Corvus

Although no longer visible in summer’s evening sky, there is (appropriately for Corvid Week) a crow among the stars. In the early evening sky of mid-spring, look southeast just after sunset for the small, irregular, four-sided polygon which is the constellation Corvus the Crow. It’s located about 15 degrees southwest of the bright star Spica and just above the midpoint of the long, sinuous line of stars forming the faint figure of Hydra the Watersnake.

According to one version of the Greek myth (each legend typically has several variations), Corvus was originally a white bird with a beautiful singing voice. One day, the god Apollo commanded Corvus to fetch a cup of water from a stream; however, instead of doing so immediately, Corvus dallied by the stream to eat figs from a nearby tree. The crow blamed the delay on a water snake, which the god knew was a lie. As punishment, Apollo turned the crow black and changed its voice to a harsh caw. Furthermore, he cursed the crow with eternal thirst and placed it in the sky, chasing Crater the Cup, but never able to drink from it, which is being dragged out of reach in the coils of the wronged Hydra the Watersnake.

Moral of the story: get your own water, Apollo!

But more than being just a character in an ancient fable, Corvus also had a very important function in ancient cultures, playing a part in a phenomenon known as “heliacal rising.” Recognized as a reliable method of calendar-keeping throughout history, heliacal rising occurs when an object emerges from the the glow of the Sun, rising just before dawn and washed from view almost immediately in the growing daylight. On its first appearance, it’s visible only briefly, but each successive morning, it remains visible longer and longer. Because of the regularity of Earth’s orbit about the Sun, our star’s apparent position against the background stars is also very regular, causing a given object’s heliacal rising to take place on the same date each year.
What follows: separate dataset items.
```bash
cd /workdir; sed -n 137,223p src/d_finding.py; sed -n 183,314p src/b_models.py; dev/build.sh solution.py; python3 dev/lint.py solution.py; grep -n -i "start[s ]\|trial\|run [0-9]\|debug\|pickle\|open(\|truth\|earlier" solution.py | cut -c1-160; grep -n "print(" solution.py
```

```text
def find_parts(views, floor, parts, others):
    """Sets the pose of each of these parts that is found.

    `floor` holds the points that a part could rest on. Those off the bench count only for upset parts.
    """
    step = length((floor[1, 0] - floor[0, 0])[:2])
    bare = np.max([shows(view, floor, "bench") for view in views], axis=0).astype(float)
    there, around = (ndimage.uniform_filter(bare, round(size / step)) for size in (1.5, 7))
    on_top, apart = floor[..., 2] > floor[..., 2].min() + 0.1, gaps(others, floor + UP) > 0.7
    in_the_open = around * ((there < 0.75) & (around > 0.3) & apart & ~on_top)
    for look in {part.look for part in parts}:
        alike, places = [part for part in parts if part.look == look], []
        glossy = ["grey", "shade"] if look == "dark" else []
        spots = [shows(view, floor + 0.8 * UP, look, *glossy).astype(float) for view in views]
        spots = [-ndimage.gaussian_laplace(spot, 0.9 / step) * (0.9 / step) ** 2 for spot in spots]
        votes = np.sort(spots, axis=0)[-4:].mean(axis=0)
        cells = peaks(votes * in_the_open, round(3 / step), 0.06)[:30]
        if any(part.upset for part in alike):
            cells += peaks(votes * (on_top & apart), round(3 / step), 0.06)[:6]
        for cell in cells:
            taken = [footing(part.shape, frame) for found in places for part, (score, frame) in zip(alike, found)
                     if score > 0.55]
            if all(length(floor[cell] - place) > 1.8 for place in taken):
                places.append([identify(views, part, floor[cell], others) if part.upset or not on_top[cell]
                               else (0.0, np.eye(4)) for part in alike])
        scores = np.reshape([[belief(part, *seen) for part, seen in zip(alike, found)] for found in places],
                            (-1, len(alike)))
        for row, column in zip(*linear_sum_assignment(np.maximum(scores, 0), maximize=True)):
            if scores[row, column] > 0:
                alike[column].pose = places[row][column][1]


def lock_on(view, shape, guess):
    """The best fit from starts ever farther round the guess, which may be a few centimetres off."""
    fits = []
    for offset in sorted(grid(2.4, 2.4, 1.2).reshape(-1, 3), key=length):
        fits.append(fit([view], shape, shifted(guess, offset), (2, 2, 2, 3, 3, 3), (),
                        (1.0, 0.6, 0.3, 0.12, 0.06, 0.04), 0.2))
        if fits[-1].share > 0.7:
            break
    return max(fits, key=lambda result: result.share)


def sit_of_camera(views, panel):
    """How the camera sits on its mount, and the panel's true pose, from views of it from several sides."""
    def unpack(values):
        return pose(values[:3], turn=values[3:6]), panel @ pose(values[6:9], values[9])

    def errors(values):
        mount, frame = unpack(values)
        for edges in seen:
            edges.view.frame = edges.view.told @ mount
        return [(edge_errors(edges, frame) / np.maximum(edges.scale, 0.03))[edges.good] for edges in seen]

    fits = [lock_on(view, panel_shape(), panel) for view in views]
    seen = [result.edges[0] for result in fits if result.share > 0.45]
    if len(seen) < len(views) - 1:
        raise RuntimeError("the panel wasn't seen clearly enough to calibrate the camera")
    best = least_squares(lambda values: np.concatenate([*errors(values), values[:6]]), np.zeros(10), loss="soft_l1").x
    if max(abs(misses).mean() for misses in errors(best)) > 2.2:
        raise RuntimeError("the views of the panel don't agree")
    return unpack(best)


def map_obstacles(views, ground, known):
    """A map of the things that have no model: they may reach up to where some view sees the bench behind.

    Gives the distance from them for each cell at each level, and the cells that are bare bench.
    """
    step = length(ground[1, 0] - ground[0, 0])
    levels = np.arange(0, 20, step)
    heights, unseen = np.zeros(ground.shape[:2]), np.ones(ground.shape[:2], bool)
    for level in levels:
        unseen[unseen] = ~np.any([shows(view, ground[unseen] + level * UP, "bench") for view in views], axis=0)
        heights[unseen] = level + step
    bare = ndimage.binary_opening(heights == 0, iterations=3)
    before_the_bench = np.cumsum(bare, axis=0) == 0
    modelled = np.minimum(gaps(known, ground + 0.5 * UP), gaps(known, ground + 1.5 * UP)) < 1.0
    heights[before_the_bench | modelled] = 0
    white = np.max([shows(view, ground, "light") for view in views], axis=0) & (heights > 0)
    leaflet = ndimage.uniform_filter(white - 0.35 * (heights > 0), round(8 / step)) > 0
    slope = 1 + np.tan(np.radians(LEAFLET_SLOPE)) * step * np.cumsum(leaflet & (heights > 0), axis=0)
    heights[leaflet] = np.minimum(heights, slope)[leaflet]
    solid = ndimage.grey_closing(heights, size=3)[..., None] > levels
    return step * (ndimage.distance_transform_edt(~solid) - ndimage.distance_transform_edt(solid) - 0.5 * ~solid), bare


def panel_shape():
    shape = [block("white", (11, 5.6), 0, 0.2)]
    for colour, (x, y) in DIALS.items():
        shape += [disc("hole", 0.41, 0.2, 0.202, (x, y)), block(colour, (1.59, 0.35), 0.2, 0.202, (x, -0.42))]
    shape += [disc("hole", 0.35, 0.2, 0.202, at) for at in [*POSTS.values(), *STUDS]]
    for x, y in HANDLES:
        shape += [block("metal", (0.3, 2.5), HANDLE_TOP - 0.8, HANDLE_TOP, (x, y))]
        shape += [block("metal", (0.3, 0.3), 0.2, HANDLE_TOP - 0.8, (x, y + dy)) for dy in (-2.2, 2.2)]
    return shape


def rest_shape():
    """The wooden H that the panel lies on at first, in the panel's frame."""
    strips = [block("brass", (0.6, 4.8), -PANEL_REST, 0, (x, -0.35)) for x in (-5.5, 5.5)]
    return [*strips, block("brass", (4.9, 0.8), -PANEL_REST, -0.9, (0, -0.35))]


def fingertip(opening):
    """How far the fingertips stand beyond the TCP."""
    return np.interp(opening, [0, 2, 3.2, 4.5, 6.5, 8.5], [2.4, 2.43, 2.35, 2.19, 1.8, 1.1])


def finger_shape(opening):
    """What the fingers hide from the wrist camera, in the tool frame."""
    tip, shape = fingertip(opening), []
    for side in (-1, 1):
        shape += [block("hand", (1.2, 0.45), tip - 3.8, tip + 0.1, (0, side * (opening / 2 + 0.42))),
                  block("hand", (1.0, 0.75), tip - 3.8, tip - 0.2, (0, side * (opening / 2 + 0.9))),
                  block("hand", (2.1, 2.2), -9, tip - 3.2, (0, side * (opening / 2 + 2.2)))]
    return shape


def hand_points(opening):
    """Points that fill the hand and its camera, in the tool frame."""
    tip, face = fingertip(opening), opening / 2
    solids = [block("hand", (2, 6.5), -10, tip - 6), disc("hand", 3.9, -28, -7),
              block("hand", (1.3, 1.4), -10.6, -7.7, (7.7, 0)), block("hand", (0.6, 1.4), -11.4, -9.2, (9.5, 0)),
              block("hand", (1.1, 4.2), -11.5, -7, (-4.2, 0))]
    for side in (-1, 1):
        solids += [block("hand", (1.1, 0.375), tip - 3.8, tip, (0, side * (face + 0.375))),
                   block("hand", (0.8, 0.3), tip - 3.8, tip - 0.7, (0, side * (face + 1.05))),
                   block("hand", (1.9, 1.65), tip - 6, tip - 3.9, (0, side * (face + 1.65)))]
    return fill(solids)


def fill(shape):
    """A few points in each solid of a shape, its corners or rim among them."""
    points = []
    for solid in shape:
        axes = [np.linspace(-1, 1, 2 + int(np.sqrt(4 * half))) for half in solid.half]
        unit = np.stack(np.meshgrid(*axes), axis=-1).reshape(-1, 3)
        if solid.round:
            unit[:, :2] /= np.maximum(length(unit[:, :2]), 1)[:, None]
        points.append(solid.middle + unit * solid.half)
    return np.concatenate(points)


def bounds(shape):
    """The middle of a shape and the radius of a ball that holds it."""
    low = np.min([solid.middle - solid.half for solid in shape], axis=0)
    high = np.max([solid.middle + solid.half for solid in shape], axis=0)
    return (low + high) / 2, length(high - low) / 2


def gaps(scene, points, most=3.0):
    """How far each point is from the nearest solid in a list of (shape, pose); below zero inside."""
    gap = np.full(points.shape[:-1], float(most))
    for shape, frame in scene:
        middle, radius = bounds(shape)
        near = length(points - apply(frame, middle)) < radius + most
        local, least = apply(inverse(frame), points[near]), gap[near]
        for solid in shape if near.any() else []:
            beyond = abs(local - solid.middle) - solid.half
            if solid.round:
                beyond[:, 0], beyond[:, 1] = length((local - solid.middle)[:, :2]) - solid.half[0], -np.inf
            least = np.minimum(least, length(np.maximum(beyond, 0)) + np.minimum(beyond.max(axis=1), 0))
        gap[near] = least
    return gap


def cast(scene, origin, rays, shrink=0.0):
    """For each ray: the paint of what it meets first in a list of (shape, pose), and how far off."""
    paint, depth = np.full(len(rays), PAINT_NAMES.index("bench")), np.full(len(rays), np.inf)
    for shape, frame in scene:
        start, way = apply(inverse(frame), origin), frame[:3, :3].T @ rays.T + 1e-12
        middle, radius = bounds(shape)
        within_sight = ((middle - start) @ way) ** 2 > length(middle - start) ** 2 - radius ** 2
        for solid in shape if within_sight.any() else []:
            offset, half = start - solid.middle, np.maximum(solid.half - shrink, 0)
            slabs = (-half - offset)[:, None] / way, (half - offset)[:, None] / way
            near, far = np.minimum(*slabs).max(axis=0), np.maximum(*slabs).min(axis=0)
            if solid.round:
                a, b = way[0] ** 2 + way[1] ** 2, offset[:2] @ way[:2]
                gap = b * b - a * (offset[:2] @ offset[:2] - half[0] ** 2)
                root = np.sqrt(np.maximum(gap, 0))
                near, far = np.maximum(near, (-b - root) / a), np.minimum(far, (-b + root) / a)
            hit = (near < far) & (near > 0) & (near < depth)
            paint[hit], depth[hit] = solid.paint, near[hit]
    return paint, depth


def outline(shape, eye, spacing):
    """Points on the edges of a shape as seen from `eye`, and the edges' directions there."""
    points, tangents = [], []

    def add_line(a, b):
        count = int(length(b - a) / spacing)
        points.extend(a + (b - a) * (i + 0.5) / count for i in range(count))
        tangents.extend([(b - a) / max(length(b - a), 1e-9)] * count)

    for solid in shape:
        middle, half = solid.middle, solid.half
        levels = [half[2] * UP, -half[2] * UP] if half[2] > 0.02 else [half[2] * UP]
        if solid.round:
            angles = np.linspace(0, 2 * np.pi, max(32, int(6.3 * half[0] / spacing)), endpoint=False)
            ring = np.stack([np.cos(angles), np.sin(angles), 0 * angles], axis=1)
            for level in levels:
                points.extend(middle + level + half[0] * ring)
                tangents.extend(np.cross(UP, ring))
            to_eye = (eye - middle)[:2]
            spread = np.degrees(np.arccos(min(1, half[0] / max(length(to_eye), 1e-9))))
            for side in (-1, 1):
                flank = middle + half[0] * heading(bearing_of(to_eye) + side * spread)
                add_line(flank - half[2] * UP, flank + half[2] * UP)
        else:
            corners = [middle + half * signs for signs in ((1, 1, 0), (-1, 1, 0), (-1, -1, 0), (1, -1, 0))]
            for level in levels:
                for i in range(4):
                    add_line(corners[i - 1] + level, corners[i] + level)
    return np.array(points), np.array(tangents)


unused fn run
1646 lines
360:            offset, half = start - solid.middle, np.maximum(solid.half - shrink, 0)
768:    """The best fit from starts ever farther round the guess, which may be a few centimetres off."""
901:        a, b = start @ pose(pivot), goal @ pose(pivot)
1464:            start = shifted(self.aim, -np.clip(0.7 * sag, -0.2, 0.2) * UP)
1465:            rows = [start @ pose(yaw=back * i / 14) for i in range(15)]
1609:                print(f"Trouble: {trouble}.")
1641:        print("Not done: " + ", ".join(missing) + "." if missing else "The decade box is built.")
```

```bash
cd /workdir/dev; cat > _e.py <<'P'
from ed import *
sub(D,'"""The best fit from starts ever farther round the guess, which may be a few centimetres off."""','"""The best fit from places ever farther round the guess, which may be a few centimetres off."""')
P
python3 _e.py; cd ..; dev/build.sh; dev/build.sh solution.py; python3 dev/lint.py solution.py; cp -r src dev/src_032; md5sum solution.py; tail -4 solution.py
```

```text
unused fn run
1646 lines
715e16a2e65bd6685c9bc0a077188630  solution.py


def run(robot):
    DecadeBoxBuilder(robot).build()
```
For the Egyptians, the helical rising of the star Sirius (which they called Sothis) occurred just before the annual flooding of the Nile River, which irrigated farmlands along the banks. For the Babylonians, Corvus was Mul Uga Mushen, a heavenly raven associated with Adad, the god of rain and storms, and its heliacal rising—the first appearance of the raven—foretold the start of the coming of autumn rains.